Tudo a ver com o que eu estava dizendo porque o rio Garona nasce no Vale de Aran e desce os Pirenéus, antes de desaguar em Bordéus e encontrar ostras. A partir de agora não cito jornais, continuo esta crónica com as minhas "portugaises ensablées", virado para dentro, e inventando até onde pode vir a dar o referendo seguido de referendo, a divisão seguida de divisão... Vamos, então, por uma história de bonecas russas, matrioscas... Tirada de uma grande boneca, Espanha, sai uma mais pequena, Catalunha... Desta sai uma boneca mais pequena, Vale de Aran... E assim por diante...
Quis, então, o presidente Carles Puigdemont fazer um referendo na Catalunha e declarar a independência. Feito aquilo e declarada esta, os 13 membros do Conselho Geral de Arão, representantes dos nove municípios da comarca, decidem um referendo: "O Vale de Aran acompanha a independência da Catalunha?" Ganha o não e os araneses continuam espanhóis. Mas na capital Vielha e Mijaran, a alcaide decide ir por fora do penico geral e realiza novo referendo: "Quer Vielha e Mijaran continuar catalã?" E o referendo revela que a vontade soberana da maioria dos seus 5479 habitantes vota ao contrário da maioria dos 9930 habitantes do Vale de Aran: vira as costas a Madrid e é pela independência catalã.
Chegados aqui, recapitulo, a boneca representativa de Vielha e Mijaran está vestida de vermelho e amarelo, da bandeira catalã, la Senyera, tão oposta à bandeira espanhola, la Rojigualda, amarela e vermelha. Confirma--se que Vielha e Mijaran, bem no topo norte da comarca, atravessada pelo Garona, sente-se biologicamente mais francesa do que dos norte-africanos castelhanos e aparentados.
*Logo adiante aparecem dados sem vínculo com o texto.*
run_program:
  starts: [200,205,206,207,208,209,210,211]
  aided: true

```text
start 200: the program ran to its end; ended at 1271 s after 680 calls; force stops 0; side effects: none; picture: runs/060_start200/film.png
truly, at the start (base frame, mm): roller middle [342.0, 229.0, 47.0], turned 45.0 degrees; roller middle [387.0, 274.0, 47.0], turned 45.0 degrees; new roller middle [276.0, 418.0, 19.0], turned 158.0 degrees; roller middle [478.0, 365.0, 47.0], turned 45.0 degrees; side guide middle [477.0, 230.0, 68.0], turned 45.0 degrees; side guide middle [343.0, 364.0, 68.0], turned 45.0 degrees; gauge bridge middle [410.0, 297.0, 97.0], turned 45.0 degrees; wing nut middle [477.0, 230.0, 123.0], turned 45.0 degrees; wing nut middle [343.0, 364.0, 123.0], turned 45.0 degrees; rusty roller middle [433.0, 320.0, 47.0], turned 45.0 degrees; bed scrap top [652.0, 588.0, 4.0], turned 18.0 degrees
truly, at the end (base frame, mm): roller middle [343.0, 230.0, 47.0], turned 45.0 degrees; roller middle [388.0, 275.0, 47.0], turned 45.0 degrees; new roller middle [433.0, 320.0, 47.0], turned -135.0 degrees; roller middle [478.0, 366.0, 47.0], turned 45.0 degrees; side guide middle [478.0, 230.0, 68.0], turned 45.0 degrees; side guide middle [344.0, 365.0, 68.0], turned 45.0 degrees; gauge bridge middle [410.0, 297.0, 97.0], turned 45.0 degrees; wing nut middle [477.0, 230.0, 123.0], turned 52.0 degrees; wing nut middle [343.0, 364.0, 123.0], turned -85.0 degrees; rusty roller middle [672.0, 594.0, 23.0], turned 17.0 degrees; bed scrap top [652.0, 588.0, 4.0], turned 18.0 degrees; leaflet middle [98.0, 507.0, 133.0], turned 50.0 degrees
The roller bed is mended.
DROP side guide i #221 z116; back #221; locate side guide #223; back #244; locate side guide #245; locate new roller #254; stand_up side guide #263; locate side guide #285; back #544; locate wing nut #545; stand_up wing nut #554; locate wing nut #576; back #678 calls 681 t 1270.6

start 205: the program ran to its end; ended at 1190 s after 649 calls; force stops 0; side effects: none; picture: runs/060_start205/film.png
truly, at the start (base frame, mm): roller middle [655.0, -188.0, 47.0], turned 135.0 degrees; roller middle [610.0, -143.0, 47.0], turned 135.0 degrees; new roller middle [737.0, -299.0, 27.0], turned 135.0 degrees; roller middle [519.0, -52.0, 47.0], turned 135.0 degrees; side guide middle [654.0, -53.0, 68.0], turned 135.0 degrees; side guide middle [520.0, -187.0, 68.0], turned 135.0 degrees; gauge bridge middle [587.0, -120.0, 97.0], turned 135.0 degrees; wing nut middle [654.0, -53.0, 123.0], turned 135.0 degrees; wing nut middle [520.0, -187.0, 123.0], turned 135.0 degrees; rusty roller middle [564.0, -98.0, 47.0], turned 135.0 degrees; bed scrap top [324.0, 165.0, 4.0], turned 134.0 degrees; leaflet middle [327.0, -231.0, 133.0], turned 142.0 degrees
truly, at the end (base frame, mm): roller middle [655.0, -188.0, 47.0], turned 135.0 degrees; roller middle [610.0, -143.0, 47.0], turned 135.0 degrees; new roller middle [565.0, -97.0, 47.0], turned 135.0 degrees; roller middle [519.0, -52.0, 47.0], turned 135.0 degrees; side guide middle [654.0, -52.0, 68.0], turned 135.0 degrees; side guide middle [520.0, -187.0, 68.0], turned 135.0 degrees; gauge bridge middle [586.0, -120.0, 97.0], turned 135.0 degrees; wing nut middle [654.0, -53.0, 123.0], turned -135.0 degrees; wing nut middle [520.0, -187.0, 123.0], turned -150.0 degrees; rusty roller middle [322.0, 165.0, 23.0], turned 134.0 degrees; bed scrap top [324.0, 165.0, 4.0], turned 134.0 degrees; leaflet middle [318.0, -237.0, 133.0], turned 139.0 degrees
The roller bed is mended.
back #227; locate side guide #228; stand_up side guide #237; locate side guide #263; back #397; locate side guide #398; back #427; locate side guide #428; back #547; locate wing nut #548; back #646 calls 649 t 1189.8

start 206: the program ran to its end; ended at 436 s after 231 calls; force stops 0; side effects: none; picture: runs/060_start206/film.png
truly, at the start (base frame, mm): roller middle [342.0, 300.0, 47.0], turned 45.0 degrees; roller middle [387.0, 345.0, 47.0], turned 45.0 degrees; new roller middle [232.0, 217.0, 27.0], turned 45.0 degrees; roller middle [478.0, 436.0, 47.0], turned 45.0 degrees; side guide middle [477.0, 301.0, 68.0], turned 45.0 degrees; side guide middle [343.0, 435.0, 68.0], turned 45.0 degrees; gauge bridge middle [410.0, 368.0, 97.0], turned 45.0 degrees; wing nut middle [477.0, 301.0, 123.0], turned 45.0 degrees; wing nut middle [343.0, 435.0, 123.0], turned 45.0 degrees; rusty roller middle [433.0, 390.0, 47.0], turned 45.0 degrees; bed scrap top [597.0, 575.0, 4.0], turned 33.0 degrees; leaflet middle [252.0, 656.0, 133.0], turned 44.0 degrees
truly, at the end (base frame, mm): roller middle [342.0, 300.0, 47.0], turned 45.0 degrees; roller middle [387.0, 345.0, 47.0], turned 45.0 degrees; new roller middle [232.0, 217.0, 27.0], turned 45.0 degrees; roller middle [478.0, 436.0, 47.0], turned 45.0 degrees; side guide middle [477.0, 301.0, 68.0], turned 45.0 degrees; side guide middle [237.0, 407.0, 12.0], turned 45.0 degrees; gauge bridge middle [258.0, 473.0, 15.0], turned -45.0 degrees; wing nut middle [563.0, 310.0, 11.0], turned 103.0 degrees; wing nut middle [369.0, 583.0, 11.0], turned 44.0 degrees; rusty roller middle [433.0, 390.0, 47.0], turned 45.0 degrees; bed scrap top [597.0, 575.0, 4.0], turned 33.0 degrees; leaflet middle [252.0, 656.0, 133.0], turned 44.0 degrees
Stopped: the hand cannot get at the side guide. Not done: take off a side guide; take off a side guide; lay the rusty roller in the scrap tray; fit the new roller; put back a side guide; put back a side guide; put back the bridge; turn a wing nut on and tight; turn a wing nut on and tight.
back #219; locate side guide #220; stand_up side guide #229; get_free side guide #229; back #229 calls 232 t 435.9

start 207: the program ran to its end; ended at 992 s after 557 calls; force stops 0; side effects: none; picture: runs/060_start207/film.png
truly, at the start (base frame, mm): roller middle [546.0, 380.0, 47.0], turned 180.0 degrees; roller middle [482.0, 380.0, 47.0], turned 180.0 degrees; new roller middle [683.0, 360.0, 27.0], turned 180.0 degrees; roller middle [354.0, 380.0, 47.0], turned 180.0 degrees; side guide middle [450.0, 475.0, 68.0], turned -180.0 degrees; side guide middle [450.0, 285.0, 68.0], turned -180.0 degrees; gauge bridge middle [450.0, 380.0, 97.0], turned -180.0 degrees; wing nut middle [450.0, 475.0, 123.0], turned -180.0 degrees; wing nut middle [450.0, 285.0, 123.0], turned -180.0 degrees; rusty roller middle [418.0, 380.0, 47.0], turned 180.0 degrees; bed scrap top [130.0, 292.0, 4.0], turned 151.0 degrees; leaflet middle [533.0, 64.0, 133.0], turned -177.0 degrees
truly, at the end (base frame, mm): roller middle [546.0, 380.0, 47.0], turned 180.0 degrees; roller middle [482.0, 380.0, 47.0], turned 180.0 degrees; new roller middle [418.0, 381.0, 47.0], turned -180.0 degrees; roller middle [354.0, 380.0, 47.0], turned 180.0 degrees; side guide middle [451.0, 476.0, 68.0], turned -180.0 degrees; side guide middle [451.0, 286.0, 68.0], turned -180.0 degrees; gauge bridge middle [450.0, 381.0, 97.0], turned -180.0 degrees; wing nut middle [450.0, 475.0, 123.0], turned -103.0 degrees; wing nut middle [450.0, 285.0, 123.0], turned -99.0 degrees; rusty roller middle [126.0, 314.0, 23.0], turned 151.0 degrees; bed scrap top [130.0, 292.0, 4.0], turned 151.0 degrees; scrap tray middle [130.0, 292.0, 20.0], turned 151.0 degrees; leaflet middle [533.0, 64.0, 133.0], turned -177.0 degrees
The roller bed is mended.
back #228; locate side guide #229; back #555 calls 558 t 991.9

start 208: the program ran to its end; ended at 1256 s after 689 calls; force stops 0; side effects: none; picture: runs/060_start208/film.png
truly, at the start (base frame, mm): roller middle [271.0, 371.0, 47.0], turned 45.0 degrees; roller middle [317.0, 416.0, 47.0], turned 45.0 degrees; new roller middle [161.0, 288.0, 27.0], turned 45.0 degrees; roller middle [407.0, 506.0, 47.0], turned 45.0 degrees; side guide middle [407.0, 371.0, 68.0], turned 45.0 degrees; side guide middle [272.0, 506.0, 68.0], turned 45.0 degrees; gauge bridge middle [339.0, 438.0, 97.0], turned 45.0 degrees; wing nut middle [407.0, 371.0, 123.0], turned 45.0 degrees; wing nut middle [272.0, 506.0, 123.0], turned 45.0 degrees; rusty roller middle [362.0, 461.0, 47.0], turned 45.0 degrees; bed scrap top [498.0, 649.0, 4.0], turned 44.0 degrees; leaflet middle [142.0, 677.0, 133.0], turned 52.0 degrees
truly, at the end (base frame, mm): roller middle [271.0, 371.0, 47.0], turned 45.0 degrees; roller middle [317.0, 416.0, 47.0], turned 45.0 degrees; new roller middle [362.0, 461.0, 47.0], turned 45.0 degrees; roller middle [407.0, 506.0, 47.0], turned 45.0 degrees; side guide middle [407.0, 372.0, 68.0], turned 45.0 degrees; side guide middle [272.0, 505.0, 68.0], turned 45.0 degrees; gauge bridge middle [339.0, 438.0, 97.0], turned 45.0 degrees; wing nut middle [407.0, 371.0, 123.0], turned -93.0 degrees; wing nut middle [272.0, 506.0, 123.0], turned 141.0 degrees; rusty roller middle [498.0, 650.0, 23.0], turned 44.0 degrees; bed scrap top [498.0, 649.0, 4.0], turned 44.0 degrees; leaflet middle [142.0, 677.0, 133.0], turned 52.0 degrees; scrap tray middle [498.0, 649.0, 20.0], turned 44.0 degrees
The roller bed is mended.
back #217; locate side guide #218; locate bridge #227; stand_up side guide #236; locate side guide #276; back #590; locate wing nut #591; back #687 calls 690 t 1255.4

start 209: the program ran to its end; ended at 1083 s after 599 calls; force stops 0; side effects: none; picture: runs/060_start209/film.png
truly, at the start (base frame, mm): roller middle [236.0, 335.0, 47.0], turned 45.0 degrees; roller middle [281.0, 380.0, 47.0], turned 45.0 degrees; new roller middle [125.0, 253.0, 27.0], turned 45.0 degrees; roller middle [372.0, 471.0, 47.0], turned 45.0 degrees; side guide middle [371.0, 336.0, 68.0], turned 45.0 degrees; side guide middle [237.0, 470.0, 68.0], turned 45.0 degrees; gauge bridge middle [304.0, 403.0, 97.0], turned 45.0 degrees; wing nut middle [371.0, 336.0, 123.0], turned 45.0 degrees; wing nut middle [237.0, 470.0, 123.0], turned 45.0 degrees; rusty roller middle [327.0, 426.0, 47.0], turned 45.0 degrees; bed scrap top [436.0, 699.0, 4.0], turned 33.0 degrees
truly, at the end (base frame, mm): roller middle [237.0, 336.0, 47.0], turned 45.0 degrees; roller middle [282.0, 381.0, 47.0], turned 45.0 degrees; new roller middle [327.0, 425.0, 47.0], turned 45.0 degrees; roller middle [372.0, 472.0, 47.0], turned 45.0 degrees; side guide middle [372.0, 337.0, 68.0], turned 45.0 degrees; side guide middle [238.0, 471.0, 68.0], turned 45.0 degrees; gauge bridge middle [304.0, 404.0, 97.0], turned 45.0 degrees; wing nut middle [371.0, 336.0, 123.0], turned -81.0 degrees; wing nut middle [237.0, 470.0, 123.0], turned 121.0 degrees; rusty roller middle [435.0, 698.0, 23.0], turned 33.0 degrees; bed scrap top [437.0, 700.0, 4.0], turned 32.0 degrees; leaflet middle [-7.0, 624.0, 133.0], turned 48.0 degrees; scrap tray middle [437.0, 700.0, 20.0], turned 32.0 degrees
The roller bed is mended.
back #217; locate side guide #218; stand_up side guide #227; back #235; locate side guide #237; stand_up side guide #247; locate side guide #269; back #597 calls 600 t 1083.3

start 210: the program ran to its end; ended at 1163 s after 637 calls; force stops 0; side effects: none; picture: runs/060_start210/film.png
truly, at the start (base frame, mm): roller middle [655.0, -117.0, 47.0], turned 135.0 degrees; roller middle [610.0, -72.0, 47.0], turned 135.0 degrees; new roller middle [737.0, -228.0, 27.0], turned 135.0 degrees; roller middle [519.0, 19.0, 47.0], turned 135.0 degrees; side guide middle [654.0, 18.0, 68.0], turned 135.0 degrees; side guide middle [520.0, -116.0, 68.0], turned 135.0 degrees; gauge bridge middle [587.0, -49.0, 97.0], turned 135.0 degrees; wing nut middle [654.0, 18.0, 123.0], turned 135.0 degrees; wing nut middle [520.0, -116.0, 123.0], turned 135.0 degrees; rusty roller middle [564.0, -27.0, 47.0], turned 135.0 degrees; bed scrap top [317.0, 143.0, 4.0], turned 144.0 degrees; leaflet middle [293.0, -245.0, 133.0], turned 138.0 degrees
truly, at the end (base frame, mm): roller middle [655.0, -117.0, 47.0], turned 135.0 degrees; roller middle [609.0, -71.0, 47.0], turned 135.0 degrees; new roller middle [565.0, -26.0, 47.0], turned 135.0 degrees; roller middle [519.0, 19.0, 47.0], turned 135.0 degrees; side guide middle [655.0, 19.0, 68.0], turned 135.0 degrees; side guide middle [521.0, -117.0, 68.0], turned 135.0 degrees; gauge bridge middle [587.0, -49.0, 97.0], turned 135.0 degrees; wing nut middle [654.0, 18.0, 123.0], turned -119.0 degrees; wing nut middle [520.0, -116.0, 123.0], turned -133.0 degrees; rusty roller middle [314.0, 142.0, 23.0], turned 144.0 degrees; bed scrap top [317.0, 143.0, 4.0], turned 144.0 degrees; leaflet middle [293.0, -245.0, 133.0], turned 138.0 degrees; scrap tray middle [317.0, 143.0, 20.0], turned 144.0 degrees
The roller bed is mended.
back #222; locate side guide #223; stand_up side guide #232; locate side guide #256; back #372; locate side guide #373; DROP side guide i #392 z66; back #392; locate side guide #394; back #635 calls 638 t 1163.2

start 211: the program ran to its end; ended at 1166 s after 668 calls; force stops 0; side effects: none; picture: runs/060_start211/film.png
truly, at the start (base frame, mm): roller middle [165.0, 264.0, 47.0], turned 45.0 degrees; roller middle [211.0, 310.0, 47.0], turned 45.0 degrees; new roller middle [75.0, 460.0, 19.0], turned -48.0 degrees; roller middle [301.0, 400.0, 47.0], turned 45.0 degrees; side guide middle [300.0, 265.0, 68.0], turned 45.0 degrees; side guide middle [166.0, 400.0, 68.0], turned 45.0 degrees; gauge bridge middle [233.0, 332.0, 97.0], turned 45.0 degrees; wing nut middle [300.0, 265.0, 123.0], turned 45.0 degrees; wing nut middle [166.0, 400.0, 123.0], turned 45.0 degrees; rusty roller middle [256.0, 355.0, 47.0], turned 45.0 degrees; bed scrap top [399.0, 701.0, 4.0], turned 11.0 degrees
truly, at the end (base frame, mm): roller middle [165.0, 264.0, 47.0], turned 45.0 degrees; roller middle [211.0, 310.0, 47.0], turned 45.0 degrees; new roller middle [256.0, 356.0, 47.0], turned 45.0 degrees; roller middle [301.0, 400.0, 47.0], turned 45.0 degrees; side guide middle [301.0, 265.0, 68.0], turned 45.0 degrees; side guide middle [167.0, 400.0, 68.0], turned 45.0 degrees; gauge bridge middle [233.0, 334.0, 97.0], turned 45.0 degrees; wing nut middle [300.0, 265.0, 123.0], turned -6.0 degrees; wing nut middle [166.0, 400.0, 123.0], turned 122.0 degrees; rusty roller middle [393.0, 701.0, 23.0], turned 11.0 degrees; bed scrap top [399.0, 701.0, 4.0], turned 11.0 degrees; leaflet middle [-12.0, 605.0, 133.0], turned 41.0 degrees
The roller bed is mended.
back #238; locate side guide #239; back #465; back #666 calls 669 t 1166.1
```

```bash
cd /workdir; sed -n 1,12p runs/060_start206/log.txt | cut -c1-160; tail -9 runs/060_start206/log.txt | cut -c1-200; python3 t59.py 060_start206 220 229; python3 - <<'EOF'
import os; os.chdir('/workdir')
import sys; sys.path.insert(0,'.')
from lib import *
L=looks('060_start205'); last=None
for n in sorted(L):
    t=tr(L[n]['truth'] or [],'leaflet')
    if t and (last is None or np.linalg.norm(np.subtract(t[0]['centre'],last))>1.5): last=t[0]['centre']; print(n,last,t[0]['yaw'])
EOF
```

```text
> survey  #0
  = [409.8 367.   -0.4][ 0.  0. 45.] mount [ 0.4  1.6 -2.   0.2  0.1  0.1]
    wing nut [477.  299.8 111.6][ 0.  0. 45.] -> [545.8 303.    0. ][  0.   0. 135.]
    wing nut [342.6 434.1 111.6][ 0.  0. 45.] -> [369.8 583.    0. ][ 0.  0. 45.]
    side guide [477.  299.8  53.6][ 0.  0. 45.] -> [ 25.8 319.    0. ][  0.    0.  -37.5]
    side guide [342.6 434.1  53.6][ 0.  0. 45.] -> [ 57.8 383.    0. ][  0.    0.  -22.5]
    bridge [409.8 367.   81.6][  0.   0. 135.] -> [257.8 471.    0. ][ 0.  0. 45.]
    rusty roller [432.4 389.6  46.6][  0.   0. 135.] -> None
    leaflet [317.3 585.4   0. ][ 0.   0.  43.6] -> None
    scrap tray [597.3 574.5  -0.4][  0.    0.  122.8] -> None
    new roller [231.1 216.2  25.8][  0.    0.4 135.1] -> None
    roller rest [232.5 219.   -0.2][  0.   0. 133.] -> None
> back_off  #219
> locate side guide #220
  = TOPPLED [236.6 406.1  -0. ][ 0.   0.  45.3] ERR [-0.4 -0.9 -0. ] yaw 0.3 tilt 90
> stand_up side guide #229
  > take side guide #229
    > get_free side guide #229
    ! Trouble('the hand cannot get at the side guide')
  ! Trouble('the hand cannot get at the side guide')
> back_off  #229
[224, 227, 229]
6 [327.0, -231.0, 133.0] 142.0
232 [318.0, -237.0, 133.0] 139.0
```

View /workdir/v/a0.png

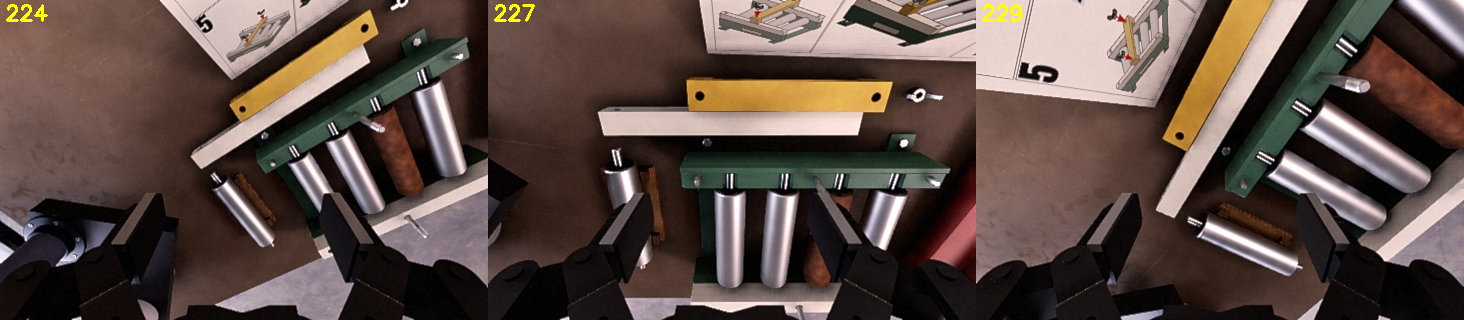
Fronteiras, enfim, definidas? Homens de pouca fé referendária! A capital da comarca bem pode ter-se bandeado para a Catalunha, mas há uma parte da cidade, o restaurante La Abuela, na Avenida Castiero, onde pulsa ainda a alma castelhana. O dono Béltran de La Cueva nunca se cansa de contar que na Feria de San Isidro, em 1965, carregou Manuel Benitez "El Cordobés" na saída em ombros pela Puerta Grande da Monumental de Las Ventas, Madrid. E ele desvanece-se de cada vez que sua esposa, doña Dolores, pelas festas da Semana Santa da sua Sevilha natal, honra o restaurante aparecendo de traje de flamenca.
Ia lá o señor Béltran de La Cueva permitir-se que o seu território, o restaurante La Abuela, na Avenida Castiero, n.º 5, baixasse a cerviz a Barcelona que acabou com festa brava! Béltran faz um referendo local entre patrões e empregados e, só com um voto contra, ganhou: aquele território pátrio continuará súbdito de Madrid, la Rojigualda hasteada à porta e uma cabeça de touro empalhada na sala.
O voto contra foi da cozinheira Beatriu, que engalinhava por a patroa lhe chamar Beatriz. Ela perdeu o referendo do restaurante, mas da cozinha para dentro, onde era a solitária dona e senhora, havia posters do Piqué e Beatriu falava consigo própria em catalão. Enfim, a derradeira fronteira das secessões e independências, chegámos à mais pequena das matrioscas?
Errado... Beatriu estava grávida e de cada vez que ela dizia "potse" (talvez), o bebé dava um pontapé. "Quizas" ele já fosse espanholito por referendo prematuro.